The teacher gave the students a manic grin, as some of the students grinned or cheered. Alice noticed, with some surprise, that there weren’t any squeamish students who flinched from the monster guts frozen in midair. The effect of a completely different cultural mindset in this world, perhaps?
The teacher spent the rest of the class going over a more routine syllabus – it was something Alice was used to seeing in her former high school classes. How grading was done, what classes would look like, etc. However, the floating spidercrab corpse, as well as the very brief display of where a spidercrab core was located, gave Alice the feeling that the class might be very different than her expectations.

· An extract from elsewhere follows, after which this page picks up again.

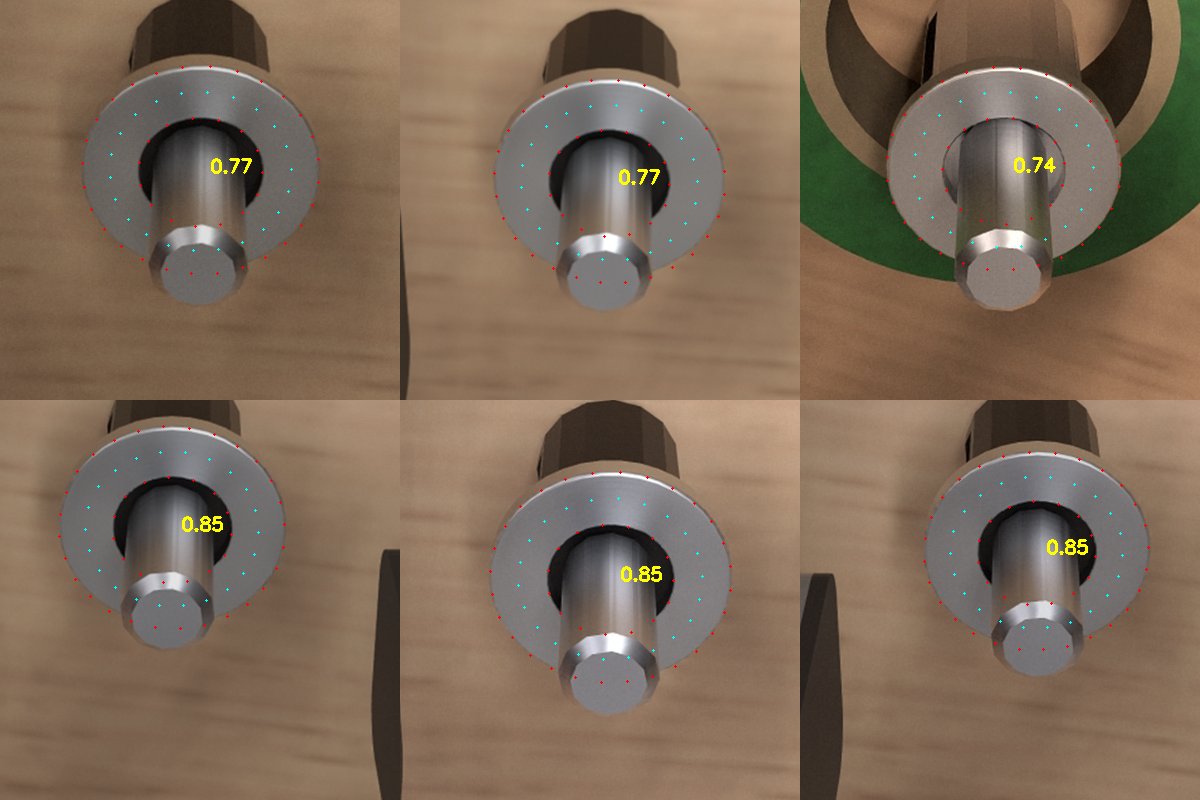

After the class, Alice had something to do before her next class started. She had three hours of free time before her first mandatory class of the day, Self-Defense, started. A short enough period of time that going back to her inn room or going to Cecilia’s workshop would be a waste since she needed to spend forty minutes walking to and from the academy, but a long enough period of time that she needed something to occupy herself while she was waiting.
And luckily, she had something she had been looking forward to for a long time.
It was time to visit the academy library.